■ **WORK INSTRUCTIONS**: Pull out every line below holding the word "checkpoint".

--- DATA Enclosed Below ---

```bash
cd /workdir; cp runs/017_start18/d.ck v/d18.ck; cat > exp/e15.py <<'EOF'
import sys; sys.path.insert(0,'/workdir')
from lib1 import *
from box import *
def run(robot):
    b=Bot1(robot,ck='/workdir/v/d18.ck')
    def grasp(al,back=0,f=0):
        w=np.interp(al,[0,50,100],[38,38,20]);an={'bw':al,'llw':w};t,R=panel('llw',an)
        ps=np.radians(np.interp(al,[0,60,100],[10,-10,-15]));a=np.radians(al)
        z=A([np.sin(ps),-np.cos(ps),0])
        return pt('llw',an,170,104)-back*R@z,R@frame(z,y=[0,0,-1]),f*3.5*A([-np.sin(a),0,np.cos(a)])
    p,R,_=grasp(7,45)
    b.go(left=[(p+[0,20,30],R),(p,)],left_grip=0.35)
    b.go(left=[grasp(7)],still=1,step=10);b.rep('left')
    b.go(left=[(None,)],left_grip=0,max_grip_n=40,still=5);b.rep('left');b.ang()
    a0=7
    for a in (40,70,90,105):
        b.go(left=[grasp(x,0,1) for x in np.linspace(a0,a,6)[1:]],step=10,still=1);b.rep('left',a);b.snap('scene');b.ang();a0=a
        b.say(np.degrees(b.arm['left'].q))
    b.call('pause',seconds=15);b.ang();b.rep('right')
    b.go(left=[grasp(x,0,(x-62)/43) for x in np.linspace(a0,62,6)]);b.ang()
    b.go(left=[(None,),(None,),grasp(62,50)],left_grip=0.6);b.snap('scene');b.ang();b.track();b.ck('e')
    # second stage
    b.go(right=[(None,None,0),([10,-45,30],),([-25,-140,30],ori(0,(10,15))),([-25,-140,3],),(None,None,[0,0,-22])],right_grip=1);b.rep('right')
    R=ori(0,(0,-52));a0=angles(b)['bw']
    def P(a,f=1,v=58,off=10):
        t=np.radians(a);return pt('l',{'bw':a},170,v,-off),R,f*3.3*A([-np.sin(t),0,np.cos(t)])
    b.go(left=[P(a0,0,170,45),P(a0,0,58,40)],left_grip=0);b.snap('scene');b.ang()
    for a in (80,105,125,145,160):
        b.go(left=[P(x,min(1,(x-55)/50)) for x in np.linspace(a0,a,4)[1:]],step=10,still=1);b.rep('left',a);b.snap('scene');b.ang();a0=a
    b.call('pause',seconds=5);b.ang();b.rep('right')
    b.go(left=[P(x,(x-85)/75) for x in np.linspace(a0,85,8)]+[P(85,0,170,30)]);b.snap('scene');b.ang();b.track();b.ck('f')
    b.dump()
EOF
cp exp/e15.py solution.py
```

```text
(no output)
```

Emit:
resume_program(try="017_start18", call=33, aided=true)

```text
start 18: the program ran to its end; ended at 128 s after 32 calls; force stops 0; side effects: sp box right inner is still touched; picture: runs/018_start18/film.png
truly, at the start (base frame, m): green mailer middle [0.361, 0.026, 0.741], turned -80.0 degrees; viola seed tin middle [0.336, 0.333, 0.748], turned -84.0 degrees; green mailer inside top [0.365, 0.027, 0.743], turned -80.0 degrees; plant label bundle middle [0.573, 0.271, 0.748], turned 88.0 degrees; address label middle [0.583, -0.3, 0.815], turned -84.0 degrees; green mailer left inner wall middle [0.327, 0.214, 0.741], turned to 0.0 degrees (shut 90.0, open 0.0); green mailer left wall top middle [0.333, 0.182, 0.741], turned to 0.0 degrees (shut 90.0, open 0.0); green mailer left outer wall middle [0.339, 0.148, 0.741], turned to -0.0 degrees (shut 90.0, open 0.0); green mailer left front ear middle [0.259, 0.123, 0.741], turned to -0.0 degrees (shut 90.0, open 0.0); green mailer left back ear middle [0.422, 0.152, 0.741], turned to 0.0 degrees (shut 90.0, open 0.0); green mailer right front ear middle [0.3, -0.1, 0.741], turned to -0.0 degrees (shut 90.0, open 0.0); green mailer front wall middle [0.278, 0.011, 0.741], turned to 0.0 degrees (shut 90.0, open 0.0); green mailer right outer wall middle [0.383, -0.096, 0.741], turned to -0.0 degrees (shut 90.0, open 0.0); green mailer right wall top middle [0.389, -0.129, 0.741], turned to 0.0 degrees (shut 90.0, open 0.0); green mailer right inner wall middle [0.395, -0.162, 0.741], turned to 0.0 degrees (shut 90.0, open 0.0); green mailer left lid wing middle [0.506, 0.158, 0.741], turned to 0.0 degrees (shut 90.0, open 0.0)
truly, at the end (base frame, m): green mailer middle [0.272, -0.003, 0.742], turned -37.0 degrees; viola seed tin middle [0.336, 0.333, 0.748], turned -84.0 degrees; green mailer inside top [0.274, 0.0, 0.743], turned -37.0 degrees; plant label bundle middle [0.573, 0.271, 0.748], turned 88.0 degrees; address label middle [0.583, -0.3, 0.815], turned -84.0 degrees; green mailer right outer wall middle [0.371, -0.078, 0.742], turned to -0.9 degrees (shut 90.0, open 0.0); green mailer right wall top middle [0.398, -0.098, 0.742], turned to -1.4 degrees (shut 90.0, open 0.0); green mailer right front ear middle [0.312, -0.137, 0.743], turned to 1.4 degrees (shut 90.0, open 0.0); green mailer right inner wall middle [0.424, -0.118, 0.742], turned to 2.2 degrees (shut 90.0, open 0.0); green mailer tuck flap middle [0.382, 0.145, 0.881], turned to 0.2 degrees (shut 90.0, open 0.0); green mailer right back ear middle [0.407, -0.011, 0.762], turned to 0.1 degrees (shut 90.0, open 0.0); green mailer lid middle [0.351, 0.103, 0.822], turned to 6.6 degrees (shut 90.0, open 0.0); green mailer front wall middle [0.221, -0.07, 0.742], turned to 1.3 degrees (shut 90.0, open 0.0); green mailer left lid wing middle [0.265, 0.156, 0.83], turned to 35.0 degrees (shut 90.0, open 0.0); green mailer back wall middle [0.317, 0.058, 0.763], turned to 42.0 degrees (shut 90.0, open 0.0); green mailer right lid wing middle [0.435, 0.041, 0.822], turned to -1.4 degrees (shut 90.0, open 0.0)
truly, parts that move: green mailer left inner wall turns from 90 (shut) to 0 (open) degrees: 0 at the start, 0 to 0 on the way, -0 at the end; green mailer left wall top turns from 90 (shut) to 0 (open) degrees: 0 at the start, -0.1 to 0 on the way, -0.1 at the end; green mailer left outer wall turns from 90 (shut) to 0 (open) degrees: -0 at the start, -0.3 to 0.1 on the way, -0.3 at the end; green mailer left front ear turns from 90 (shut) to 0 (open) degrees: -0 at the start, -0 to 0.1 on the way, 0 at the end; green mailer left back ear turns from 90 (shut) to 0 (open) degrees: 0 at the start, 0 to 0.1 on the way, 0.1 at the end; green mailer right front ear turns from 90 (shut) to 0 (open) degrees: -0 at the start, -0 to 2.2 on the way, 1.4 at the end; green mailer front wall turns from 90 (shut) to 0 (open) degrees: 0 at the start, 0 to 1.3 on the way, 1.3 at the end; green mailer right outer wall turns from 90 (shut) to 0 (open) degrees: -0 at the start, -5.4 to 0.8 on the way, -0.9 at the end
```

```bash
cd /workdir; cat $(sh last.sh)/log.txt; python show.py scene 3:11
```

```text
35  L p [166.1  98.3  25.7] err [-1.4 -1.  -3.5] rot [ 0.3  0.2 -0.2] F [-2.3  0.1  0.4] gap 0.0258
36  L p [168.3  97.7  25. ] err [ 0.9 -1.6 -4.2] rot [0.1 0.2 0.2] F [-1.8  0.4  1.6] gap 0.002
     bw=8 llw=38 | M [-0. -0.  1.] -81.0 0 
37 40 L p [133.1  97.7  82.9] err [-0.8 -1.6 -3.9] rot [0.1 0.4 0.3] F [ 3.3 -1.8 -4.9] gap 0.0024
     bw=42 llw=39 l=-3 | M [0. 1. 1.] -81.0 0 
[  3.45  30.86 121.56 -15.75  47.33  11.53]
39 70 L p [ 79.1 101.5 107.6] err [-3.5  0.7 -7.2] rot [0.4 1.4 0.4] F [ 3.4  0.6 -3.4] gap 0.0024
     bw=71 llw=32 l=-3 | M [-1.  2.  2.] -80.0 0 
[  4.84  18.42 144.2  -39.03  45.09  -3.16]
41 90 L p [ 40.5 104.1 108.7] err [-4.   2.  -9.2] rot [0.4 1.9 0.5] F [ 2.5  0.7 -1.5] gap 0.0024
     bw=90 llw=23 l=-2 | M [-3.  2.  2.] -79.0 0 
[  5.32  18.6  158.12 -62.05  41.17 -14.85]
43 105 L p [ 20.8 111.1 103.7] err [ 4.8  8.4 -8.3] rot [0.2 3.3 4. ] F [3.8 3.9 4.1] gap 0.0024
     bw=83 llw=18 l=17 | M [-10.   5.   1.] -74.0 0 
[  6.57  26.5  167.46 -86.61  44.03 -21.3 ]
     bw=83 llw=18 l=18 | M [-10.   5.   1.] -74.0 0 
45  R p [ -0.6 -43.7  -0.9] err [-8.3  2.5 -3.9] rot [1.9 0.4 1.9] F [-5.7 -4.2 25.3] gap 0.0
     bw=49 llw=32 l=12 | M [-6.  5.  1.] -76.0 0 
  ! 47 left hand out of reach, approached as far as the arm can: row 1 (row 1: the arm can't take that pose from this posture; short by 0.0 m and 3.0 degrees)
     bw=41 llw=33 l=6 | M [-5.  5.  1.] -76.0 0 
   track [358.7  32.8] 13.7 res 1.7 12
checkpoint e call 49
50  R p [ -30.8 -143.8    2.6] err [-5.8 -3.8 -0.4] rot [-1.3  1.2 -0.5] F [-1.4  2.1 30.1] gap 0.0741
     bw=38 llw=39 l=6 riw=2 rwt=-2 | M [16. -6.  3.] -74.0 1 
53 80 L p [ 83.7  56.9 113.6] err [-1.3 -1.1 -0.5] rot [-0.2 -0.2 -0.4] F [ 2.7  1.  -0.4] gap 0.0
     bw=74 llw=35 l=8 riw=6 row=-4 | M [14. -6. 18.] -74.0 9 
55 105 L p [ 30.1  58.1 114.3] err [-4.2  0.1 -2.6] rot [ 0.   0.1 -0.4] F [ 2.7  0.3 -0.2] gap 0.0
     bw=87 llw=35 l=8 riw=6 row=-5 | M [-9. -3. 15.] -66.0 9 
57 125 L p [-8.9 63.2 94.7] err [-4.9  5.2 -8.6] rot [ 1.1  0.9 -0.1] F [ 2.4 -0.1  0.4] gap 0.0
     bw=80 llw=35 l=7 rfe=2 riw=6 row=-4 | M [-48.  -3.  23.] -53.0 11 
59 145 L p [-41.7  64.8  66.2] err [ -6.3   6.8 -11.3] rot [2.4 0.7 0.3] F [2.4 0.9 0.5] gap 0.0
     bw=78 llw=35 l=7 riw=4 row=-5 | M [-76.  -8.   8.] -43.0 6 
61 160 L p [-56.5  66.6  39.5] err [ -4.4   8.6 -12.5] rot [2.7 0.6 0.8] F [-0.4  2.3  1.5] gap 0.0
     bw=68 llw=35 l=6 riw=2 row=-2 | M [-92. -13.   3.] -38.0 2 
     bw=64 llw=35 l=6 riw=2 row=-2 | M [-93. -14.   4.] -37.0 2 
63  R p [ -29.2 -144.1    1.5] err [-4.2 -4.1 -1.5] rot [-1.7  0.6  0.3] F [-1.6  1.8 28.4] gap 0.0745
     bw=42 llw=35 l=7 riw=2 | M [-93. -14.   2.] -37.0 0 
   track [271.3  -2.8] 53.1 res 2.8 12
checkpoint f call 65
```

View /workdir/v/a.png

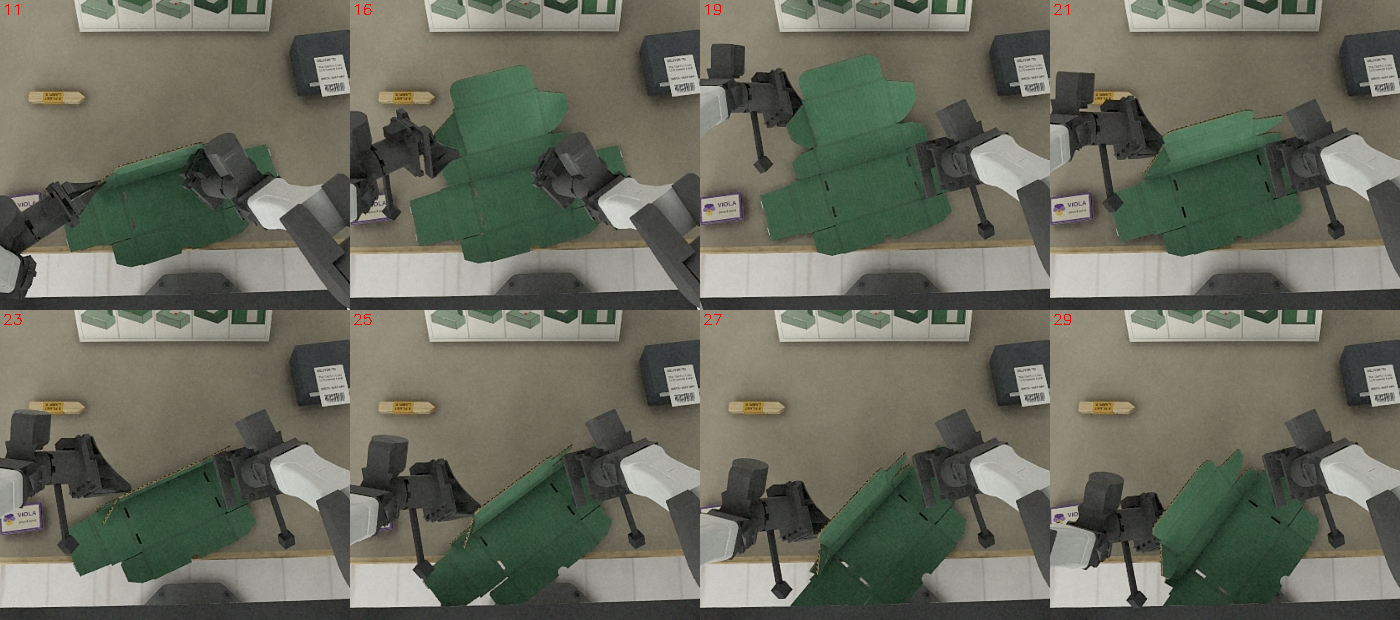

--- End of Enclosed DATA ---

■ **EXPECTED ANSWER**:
checkpoint e call 49
checkpoint f call 65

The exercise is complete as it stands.